Todos parecían tener noticias de sus familiares y amigos. Todos menos Greta. La carta que esperaba de Luther no llegaba. Esperaba a un fantasma. Incluso con la presencia del coronel y su desprecio por el soldadito, Greta dudaba de la veracidad de sus recuerdos. Si bien la ruptura del disco de Beethoven le había dado una noción de la realidad que había vivido, puesto que Von Wegberg, si bien despreciaba a Greta, más aún odiaba el hecho de que ella no lo quisiera a él y eligiera un joven sin pasado.

Mientras en Berlín la vida de Greta se desarrollaba como una tragicomedia, en el mundo empezaba 1945. Sin nada que festejar, el 27 de enero fue un día triste en que las tropas aliadas liberaron el campo de concentración y exterminio de Auschwitz. Alemania y el mundo empezaban a abrir los ojos ante el horror cometido en pos de la supremacía racial. Había quienes negaban la realidad de los campos de concentración y del genocidio que allí tuvo lugar. «El Führer», decían, y se llenaban la boca con fantasías de un hombre todopoderoso, líder del mejor pueblo que pudo existir: el de la raza aria.

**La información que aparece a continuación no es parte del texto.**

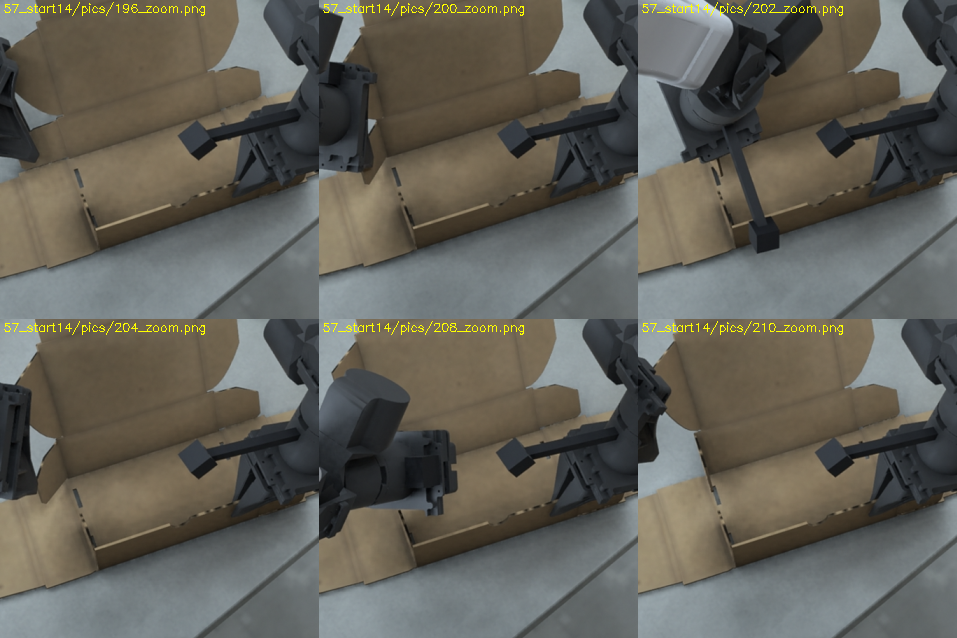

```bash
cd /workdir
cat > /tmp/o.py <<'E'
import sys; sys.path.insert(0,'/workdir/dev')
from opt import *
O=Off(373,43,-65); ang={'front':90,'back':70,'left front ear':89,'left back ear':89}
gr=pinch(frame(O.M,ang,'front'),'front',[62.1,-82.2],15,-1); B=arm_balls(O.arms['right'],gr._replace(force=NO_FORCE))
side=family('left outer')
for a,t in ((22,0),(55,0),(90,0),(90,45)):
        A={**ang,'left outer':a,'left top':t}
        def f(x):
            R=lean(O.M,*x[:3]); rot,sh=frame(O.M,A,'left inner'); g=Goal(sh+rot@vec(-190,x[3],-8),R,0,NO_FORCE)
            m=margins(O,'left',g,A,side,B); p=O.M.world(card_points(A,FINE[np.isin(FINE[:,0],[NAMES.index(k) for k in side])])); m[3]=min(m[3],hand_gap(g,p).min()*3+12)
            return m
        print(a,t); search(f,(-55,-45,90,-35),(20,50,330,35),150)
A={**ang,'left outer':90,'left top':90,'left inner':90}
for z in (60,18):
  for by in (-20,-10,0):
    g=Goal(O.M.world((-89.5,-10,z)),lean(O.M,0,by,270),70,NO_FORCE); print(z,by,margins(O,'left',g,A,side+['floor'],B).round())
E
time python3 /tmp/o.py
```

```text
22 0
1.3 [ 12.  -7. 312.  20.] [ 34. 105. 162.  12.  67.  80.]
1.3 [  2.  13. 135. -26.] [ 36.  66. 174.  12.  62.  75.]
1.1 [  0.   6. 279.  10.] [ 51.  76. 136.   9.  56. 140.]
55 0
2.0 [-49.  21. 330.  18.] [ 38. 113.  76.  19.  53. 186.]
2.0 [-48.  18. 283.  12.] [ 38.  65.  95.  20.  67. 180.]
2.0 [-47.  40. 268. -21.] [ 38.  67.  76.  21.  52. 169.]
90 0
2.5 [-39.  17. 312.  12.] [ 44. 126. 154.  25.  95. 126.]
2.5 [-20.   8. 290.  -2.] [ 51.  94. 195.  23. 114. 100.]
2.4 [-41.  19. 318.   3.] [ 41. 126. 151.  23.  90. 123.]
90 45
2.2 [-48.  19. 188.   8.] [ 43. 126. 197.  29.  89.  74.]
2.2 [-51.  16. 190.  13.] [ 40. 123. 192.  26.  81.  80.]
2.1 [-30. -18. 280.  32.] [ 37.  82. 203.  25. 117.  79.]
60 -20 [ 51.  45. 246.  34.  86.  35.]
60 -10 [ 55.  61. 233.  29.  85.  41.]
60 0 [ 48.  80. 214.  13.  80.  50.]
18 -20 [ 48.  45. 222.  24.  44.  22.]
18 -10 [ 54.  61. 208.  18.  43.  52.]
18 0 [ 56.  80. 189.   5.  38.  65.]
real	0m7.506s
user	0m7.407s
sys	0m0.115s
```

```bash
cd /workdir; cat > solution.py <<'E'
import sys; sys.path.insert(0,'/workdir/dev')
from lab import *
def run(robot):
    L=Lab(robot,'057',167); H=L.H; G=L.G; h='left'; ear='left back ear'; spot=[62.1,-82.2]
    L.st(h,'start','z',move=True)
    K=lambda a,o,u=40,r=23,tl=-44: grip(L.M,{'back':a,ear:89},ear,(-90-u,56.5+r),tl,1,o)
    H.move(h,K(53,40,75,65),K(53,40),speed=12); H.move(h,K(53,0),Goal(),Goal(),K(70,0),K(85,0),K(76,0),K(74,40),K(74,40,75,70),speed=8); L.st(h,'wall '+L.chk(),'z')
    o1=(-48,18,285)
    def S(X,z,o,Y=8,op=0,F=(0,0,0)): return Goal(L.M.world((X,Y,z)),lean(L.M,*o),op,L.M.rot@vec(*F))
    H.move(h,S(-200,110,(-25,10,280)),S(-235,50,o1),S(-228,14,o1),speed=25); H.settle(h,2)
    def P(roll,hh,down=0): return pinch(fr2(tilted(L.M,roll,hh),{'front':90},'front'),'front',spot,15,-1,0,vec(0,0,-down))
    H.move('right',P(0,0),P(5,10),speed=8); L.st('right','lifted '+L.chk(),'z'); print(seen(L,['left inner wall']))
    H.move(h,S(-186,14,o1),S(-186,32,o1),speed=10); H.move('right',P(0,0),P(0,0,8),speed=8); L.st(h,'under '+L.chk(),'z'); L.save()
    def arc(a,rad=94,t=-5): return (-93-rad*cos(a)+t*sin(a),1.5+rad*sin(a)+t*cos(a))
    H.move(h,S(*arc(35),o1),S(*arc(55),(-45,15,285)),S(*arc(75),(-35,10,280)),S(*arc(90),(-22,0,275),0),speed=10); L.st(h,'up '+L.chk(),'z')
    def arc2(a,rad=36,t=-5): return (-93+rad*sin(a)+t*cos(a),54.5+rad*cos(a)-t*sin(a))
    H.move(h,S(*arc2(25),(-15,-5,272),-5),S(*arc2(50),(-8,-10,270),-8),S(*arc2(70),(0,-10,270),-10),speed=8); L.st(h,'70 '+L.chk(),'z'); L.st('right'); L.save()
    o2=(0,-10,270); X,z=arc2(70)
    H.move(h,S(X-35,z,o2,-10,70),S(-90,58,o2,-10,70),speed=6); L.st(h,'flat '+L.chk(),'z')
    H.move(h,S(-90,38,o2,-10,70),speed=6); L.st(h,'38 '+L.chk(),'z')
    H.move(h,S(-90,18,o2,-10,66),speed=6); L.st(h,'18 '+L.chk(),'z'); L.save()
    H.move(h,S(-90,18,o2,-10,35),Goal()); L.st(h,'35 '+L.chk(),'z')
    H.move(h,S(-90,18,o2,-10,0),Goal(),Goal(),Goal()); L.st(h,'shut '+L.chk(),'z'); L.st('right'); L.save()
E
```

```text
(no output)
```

Este imaginario duró hasta abril, cuando el canciller del III Reich se encerró en un refugio herméticamente aislado y se suicidó. Berlín había sido conquistada ese mismo día por el Ejército Rojo de la Unión Soviética. Poco a poco se fueron rindiendo en los distintos frentes. La pérdida de Berlín, la falta de líder político y militar, el hambre y el frío terminaron por devastar a la Wehrmacht[1]. Como podían, los soldados soltaron armas y comenzaron a caminar de vuelta a casa. Alemania era un caos y era difícil distinguir si en el camino te cruzabas con una persona de bien o con un malhechor. Judíos y gitanos desplazados también volvían a sus pueblos. Aquellos que habían sido enemigos se miraban pasar por puentes y rutas y se ignoraban. Pronto, demasiado pronto, el 5 de junio, los comandantes de las cuatro potencias de ocupación, Estados Unidos, Francia, Reino Unido y la URSS, ocuparon la ciudad capital y constituyeron el Consejo de Control Aliado, diluyendo con esto el III Reich.